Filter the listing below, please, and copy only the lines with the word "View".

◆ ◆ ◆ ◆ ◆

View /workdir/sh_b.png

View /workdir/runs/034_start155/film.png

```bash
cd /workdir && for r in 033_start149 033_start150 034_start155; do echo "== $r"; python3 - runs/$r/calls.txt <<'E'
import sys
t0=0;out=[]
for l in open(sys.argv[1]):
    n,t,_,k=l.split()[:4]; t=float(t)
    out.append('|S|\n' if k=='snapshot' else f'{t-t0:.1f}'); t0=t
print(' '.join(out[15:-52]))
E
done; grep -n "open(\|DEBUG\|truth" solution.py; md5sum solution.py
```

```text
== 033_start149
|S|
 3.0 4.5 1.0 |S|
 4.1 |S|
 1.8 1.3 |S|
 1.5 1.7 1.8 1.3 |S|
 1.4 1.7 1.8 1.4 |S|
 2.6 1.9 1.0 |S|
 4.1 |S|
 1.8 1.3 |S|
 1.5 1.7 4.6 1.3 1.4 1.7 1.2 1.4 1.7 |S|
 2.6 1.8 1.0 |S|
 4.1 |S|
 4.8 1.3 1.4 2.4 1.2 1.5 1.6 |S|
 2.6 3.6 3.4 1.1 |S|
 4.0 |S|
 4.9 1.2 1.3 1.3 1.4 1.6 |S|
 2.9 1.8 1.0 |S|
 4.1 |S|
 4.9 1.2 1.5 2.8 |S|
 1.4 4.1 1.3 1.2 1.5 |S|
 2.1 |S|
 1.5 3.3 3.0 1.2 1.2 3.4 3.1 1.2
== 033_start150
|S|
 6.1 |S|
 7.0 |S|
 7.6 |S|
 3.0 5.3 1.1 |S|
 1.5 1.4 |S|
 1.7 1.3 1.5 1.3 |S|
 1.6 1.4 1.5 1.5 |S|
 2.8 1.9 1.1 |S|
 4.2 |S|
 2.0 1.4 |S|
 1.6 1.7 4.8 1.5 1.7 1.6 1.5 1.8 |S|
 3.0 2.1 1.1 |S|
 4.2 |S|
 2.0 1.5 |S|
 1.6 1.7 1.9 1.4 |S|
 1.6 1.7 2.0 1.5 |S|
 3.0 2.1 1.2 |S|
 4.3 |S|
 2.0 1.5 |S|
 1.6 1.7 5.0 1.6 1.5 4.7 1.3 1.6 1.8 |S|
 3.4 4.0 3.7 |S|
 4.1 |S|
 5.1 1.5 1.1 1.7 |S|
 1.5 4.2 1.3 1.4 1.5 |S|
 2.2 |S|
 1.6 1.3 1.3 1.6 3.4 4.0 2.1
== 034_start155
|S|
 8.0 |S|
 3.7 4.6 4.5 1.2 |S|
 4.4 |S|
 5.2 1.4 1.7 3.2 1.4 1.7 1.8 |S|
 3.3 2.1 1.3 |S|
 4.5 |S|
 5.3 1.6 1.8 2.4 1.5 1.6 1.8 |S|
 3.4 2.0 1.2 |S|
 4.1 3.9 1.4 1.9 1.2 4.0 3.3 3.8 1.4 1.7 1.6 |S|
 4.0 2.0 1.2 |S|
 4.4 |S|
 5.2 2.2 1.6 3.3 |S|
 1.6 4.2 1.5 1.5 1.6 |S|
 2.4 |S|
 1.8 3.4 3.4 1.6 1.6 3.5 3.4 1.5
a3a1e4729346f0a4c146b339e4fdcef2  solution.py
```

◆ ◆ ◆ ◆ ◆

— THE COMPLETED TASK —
View /workdir/sh_b.png
View /workdir/runs/034_start155/film.png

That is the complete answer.